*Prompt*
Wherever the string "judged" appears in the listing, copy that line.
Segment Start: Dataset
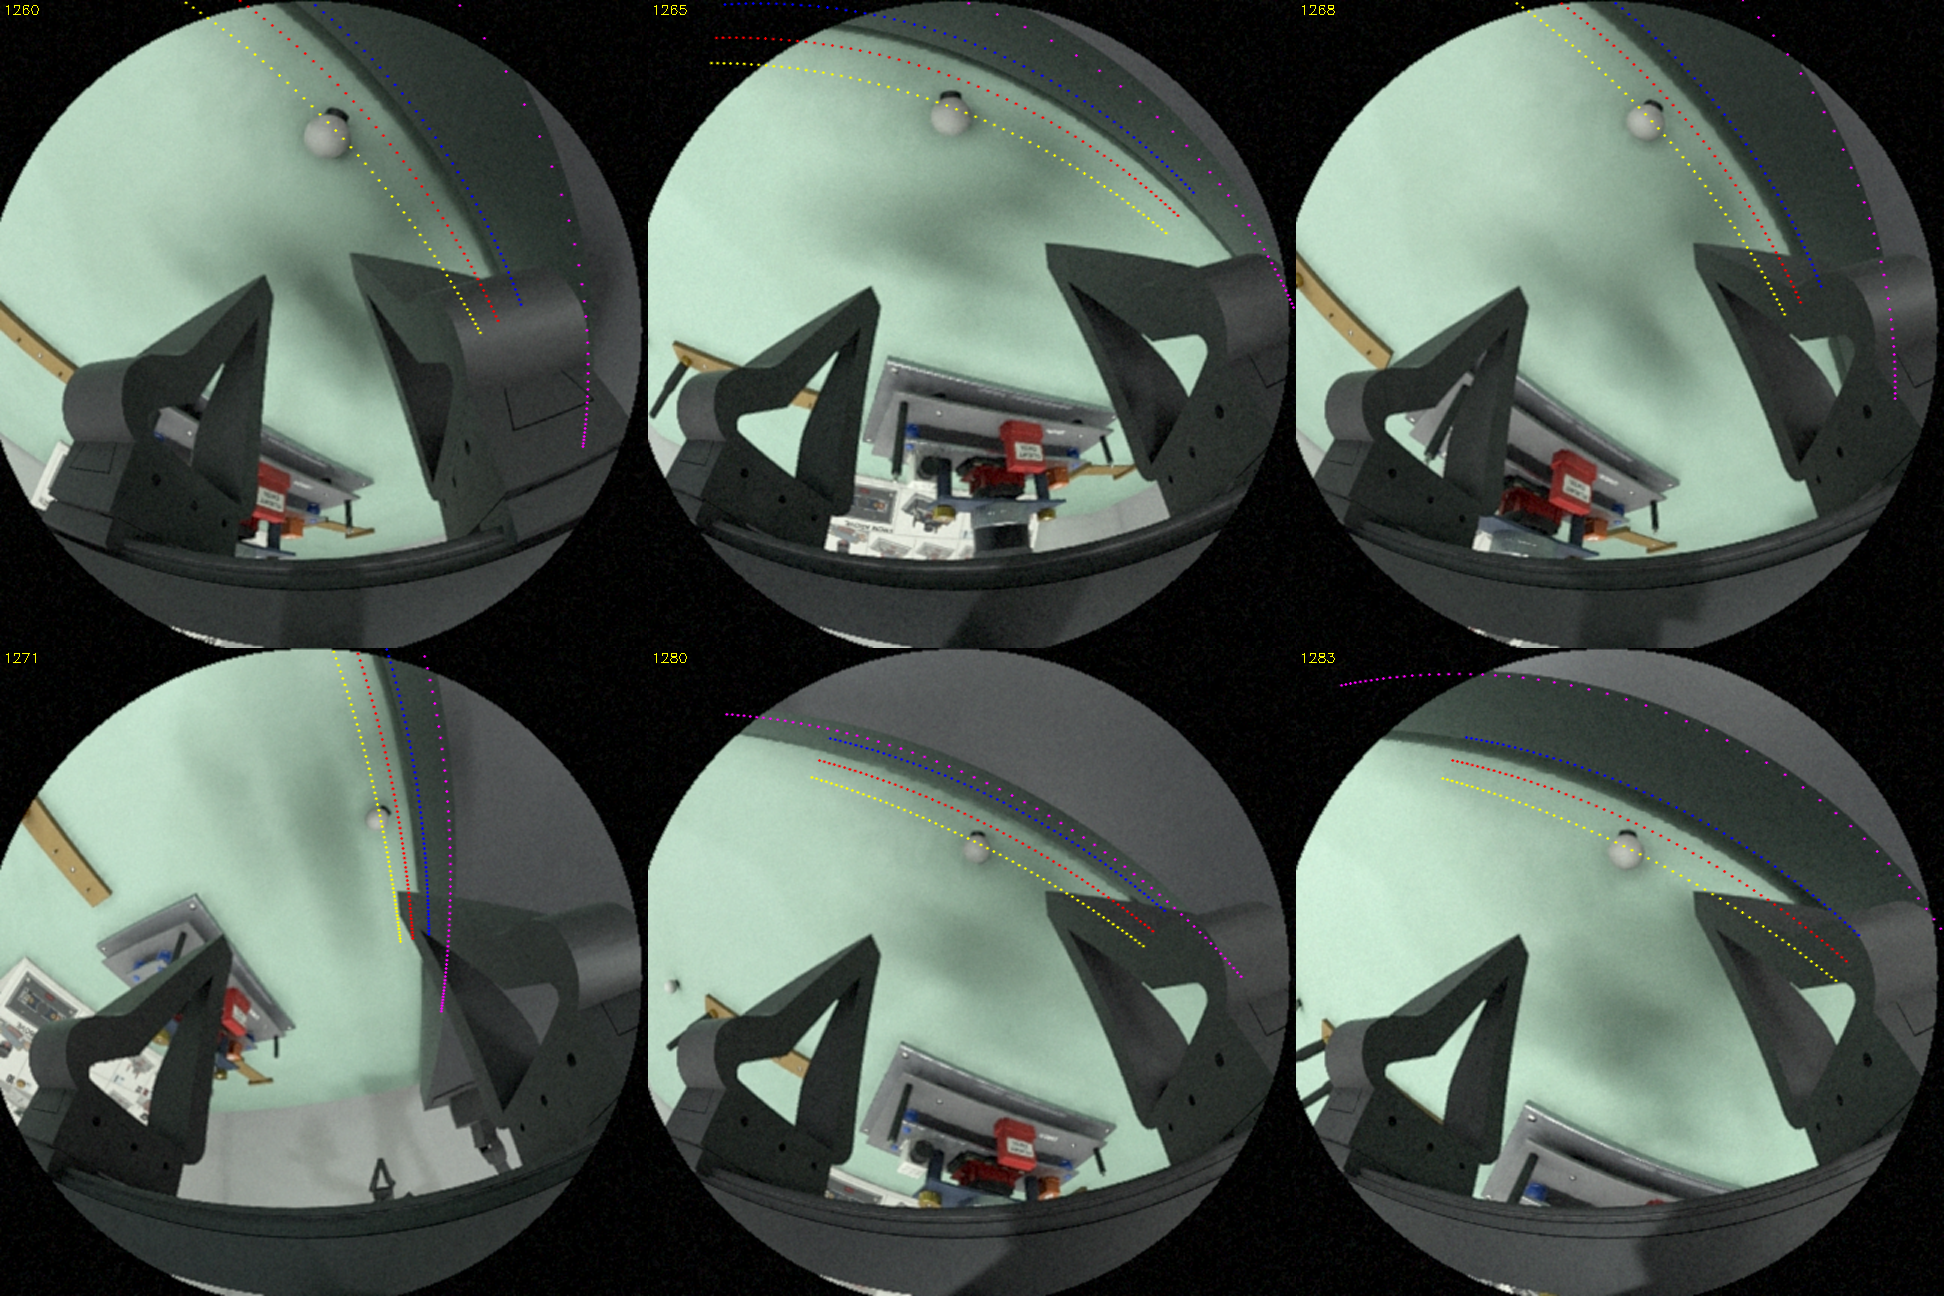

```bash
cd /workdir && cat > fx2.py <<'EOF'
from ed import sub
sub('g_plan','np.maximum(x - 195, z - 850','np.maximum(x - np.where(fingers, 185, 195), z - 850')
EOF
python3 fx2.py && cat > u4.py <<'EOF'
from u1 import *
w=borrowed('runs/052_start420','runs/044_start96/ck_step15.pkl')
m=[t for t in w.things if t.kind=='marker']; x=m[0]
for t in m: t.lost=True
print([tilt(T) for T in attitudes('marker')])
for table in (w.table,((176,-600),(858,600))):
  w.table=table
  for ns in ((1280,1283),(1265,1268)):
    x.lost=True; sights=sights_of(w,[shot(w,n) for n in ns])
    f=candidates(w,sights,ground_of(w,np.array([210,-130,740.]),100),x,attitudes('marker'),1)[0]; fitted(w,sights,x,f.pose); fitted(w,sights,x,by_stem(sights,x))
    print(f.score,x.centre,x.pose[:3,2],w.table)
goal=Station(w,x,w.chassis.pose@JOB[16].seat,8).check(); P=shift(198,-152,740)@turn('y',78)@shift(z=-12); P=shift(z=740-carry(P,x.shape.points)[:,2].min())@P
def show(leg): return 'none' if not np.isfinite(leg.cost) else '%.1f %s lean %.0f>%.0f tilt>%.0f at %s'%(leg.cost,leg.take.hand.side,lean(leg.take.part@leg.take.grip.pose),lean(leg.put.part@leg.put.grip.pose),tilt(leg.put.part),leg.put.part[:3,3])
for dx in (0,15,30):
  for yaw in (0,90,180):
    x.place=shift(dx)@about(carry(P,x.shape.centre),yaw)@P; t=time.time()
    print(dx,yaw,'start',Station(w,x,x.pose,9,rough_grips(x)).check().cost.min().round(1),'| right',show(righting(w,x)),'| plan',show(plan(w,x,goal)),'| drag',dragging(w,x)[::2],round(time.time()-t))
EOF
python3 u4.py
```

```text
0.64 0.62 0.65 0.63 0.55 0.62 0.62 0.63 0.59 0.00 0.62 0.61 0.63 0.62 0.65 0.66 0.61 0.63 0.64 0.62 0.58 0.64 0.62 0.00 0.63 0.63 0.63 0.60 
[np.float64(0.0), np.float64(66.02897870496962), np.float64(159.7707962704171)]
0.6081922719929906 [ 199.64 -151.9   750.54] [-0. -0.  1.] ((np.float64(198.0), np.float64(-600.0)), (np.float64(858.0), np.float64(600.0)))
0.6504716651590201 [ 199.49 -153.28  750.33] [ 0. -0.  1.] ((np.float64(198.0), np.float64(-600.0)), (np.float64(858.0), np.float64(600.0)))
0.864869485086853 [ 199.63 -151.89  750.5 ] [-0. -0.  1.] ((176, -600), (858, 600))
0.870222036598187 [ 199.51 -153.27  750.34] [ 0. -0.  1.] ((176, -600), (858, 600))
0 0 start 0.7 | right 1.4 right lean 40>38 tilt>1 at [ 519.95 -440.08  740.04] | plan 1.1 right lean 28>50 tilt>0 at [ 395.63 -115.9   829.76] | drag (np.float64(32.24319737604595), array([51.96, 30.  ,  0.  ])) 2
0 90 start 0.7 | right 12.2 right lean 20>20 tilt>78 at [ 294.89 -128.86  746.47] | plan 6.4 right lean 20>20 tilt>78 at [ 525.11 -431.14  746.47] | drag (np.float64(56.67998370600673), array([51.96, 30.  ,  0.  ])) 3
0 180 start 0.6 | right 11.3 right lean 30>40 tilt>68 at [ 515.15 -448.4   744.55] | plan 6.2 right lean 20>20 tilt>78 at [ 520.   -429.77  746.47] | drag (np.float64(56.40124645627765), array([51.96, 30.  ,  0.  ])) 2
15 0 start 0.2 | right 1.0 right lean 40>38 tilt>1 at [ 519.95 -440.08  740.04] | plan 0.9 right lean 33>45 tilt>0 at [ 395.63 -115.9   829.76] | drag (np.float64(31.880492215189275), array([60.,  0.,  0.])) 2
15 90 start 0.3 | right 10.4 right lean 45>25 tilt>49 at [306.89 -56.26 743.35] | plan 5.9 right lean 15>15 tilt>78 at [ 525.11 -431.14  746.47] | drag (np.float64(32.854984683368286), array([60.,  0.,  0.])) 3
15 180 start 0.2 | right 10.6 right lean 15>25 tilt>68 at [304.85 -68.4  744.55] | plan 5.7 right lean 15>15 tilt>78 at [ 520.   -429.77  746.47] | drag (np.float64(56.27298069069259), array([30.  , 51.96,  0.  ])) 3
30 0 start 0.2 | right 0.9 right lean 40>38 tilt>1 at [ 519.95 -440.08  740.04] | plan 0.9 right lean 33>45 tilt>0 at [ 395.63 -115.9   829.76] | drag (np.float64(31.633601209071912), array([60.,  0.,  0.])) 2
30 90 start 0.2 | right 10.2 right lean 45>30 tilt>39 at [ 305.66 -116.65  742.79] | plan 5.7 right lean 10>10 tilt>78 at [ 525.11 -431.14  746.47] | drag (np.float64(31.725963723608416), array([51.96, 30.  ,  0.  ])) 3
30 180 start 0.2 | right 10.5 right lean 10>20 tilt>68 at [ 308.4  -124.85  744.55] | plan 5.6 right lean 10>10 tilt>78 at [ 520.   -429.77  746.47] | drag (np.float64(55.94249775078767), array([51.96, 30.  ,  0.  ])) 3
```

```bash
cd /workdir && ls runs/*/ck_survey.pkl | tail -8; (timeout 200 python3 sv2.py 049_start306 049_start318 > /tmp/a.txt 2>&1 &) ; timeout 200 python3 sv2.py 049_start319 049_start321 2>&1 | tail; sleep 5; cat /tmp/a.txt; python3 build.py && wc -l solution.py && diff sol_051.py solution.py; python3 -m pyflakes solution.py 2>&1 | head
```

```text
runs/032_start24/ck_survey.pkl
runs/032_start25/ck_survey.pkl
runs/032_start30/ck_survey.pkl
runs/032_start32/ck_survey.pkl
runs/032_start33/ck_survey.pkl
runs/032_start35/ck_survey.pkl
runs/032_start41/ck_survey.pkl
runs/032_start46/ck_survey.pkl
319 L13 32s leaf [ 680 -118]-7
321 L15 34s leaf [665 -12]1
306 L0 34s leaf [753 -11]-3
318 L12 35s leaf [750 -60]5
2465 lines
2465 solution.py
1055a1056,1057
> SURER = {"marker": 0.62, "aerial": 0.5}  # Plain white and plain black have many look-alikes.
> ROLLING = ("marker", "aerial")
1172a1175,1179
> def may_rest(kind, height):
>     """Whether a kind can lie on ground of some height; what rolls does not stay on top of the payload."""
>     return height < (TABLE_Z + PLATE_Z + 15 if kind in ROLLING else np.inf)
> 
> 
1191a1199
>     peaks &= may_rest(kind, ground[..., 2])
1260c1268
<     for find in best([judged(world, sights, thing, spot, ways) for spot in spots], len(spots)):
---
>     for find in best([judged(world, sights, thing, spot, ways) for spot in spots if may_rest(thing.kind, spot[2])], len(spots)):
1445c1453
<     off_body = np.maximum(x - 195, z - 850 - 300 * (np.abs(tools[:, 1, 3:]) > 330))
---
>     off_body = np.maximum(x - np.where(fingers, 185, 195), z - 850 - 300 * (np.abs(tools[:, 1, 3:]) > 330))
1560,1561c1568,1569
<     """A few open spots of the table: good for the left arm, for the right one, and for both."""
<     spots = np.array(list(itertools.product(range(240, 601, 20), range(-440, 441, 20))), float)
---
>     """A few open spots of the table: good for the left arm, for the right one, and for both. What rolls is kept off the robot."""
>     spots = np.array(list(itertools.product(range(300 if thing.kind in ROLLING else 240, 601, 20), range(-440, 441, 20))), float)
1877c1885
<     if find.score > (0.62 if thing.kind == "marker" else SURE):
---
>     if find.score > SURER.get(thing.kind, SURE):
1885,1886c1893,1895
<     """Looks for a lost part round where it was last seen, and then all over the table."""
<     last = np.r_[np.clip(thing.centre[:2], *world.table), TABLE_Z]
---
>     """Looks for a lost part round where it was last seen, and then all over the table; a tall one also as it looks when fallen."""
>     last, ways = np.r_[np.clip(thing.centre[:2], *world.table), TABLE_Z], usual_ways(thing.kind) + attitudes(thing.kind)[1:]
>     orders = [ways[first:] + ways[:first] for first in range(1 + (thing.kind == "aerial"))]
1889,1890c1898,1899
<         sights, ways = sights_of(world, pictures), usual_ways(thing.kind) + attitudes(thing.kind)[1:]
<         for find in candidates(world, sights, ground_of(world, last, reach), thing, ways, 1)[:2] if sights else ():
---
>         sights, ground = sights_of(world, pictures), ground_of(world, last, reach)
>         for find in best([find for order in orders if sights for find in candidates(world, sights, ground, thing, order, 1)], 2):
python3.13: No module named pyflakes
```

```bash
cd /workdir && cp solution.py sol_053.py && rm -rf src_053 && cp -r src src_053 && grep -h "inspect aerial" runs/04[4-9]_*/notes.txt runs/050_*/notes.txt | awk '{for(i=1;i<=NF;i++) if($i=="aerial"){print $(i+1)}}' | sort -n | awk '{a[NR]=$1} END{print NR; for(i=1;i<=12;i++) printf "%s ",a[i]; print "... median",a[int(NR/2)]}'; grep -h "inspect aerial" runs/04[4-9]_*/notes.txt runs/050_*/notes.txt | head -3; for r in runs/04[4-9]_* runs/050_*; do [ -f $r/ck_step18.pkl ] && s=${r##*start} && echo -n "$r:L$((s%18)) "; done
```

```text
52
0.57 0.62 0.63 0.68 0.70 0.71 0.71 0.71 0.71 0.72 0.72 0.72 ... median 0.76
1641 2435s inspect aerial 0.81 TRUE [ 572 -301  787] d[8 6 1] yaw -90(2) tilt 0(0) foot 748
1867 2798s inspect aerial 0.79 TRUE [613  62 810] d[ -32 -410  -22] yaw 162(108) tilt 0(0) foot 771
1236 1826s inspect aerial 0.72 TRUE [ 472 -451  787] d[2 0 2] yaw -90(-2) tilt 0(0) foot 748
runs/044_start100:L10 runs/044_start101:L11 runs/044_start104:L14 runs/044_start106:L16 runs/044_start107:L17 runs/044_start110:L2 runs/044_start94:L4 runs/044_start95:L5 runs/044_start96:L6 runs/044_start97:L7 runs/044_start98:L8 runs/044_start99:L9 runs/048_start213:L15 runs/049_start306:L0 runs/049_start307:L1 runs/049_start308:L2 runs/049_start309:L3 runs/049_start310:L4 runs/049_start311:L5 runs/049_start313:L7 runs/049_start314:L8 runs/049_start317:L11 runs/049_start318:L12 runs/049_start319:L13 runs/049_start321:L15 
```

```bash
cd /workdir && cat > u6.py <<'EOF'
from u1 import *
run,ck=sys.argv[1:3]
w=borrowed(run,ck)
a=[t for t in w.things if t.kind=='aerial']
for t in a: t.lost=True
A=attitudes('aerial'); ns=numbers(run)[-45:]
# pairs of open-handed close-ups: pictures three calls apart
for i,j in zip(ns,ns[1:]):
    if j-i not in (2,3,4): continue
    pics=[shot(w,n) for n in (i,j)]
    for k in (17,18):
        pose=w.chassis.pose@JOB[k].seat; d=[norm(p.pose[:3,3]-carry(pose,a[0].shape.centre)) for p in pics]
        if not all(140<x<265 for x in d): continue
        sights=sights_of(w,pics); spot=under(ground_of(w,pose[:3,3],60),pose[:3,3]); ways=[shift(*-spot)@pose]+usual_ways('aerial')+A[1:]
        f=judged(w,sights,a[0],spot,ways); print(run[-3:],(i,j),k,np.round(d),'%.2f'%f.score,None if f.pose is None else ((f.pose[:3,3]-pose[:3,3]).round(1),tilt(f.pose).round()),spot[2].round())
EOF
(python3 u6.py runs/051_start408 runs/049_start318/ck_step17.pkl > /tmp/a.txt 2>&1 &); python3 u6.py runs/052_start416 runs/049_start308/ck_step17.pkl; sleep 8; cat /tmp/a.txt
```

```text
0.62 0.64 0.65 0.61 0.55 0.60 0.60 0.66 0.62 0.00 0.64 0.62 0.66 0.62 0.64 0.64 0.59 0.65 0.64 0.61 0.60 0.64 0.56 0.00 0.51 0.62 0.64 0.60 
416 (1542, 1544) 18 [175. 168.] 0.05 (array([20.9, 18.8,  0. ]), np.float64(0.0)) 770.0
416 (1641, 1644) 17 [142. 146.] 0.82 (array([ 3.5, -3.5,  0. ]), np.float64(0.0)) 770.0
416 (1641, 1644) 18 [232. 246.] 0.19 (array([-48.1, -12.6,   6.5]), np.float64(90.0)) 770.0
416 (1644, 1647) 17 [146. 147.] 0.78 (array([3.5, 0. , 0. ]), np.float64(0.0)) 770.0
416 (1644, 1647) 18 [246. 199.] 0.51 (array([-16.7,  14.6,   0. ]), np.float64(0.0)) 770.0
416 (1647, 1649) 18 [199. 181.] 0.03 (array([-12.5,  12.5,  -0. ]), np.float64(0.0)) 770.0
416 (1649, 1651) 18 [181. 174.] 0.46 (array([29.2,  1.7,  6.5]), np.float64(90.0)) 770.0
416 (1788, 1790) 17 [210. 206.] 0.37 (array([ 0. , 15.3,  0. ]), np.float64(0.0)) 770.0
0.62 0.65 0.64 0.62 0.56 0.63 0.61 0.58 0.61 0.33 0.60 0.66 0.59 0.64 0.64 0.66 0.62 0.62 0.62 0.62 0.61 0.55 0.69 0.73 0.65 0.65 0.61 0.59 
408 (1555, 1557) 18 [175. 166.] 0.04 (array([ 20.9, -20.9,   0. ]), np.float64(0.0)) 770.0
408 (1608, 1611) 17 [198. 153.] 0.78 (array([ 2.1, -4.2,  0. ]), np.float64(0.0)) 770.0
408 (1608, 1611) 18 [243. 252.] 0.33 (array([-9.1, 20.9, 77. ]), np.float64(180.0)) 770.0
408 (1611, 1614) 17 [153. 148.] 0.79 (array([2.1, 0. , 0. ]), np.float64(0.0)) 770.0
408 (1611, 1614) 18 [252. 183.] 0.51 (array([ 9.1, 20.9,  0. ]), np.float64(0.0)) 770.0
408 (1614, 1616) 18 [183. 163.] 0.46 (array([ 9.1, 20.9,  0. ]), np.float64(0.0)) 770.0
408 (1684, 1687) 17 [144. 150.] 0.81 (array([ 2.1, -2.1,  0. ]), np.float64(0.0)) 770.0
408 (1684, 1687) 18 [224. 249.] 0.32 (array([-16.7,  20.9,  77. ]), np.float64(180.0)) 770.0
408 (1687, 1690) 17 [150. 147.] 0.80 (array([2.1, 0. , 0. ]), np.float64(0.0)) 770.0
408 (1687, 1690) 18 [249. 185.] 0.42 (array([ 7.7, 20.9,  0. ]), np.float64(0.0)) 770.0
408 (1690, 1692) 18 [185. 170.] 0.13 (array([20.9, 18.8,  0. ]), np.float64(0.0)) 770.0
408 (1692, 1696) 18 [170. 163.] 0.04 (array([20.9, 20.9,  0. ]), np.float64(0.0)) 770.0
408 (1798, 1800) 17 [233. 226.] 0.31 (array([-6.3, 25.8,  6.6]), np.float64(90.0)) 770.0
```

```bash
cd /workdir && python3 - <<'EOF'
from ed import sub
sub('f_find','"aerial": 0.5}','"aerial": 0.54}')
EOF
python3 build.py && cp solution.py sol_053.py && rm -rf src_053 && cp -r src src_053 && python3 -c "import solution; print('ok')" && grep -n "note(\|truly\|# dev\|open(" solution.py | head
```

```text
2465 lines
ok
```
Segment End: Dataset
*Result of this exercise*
<     for find in best([judged(world, sights, thing, spot, ways) for spot in spots], len(spots)):
>     for find in best([judged(world, sights, thing, spot, ways) for spot in spots if may_rest(thing.kind, spot[2])], len(spots)):
        f=judged(w,sights,a[0],spot,ways); print(run[-3:],(i,j),k,np.round(d),'%.2f'%f.score,None if f.pose is None else ((f.pose[:3,3]-pose[:3,3]).round(1),tilt(f.pose).round()),spot[2].round())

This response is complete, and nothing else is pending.